The two landfill sites near the temple are reaching their saturation point. If things continue in this manner, another tragedy like the 2013 disaster is unavoidable, the activist said.
What makes the situation even more worrying is that the response to the RTI query claims that no complaint was registered or action taken during the period against garbage disposal in an irresponsible manner.
"I have myself been writing to the authorities for the last two years on the garbage issue in Kedarnath. At least half-a-dozen complaints have been filed by me only," Gupta said.
"The NGT and the NMCG have also taken note of my complaints. Sharing my concern, they directed the authorities to do something to rid the holy place located in the ecologically-fragile Himalayas of untreated waste by setting up enough sewage treatment plants in Kedarnath," he added.

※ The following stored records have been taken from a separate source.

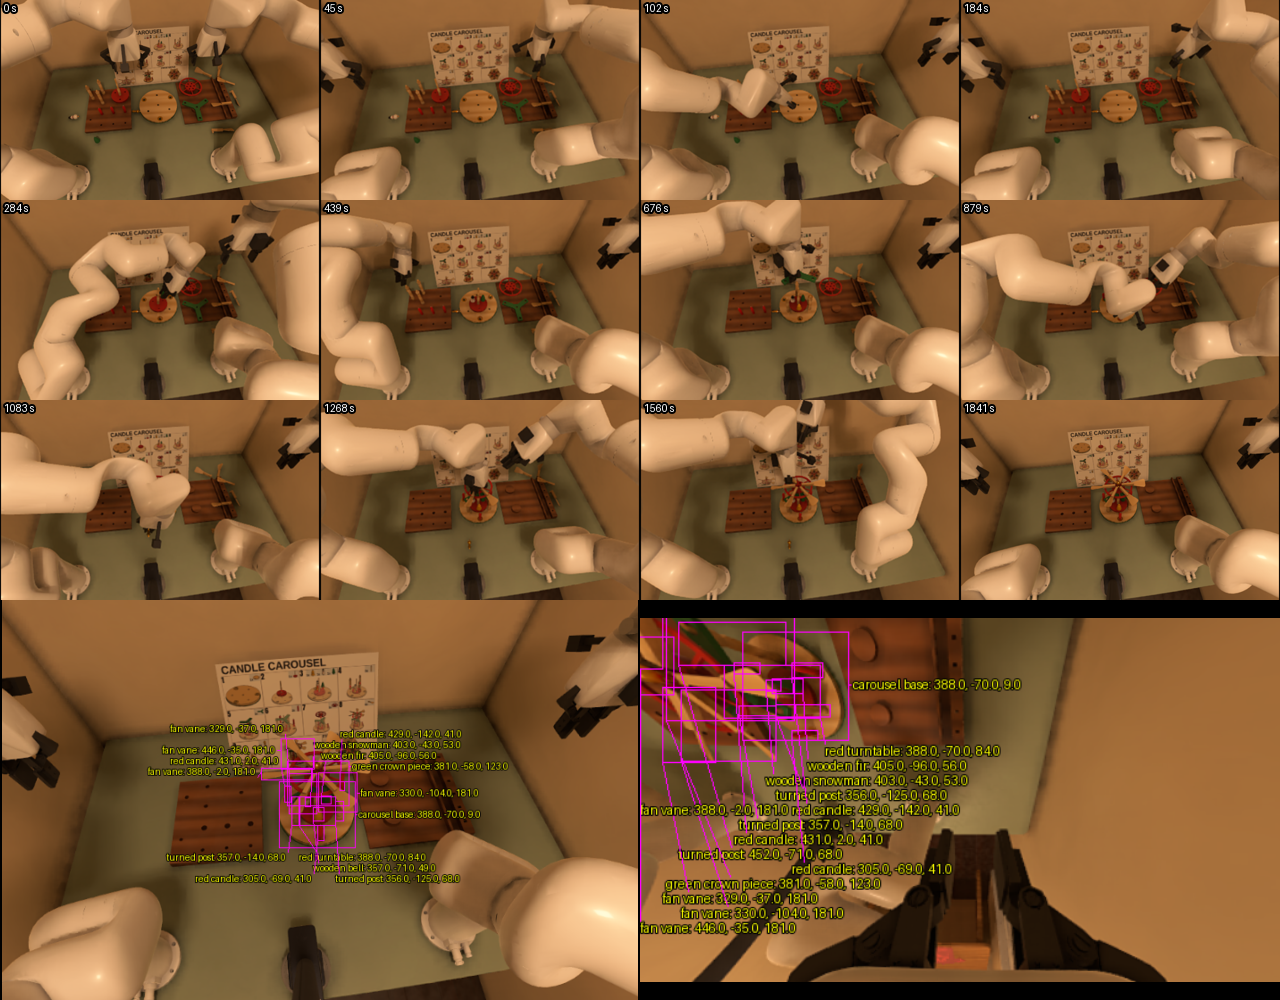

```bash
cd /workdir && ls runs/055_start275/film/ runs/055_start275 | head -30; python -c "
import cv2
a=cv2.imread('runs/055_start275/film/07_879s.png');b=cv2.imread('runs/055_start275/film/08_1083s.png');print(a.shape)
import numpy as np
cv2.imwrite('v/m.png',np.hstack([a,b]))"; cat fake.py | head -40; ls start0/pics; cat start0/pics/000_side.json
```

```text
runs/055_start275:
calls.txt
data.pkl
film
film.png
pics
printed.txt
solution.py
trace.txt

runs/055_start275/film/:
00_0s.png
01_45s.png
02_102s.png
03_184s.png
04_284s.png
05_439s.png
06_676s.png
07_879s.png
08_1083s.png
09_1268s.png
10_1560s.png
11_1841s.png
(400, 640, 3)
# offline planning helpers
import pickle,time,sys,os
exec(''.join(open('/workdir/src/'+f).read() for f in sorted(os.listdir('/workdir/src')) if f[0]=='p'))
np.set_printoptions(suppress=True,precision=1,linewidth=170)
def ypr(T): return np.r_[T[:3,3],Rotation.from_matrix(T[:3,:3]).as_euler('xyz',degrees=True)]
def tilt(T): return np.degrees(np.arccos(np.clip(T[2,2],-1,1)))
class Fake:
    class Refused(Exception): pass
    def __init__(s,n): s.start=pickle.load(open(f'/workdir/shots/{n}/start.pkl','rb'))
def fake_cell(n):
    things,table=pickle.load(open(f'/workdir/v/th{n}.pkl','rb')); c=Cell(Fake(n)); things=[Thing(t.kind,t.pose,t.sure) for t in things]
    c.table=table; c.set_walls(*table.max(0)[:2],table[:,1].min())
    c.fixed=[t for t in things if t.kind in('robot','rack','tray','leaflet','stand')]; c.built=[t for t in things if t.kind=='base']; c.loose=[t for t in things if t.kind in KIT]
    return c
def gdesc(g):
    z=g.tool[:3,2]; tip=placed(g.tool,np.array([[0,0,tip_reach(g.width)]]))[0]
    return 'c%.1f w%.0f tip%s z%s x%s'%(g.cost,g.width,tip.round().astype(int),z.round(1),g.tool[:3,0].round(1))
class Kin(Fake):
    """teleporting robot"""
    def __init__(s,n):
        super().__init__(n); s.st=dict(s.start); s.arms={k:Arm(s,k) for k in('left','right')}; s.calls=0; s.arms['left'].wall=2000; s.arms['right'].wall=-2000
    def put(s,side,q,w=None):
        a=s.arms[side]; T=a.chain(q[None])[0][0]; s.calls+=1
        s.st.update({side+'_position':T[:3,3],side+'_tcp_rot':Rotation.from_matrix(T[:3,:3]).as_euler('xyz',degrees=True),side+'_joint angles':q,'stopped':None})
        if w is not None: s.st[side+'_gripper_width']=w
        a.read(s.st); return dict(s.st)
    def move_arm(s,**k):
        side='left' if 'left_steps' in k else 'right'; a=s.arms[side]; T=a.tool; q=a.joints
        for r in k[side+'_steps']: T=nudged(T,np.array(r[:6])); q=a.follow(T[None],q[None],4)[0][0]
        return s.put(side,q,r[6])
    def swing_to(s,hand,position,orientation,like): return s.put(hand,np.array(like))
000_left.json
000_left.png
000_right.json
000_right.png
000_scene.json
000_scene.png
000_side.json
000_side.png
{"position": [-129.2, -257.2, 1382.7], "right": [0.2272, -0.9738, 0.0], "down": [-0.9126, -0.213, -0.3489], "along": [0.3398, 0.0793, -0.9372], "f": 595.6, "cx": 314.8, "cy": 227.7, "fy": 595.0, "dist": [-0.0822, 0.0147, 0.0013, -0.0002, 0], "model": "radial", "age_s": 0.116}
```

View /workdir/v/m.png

The National Mission for Clean Ganga (NMCG) has also written to the Rudraprayag district administration, asking it to take necessary steps to stop the rising pollution levels of the Mandakini river, which flows near the Himalayan temple.
The NMCG issued the directions to the district administration on a complaint filed by Gupta on the basis of an RTI query, which revealed that the absence of sewage treatment plants in Kedarnath is leading to rising pollution levels in the Mandakini, a tributary of the Ganga, with untreated waste being released directly into it.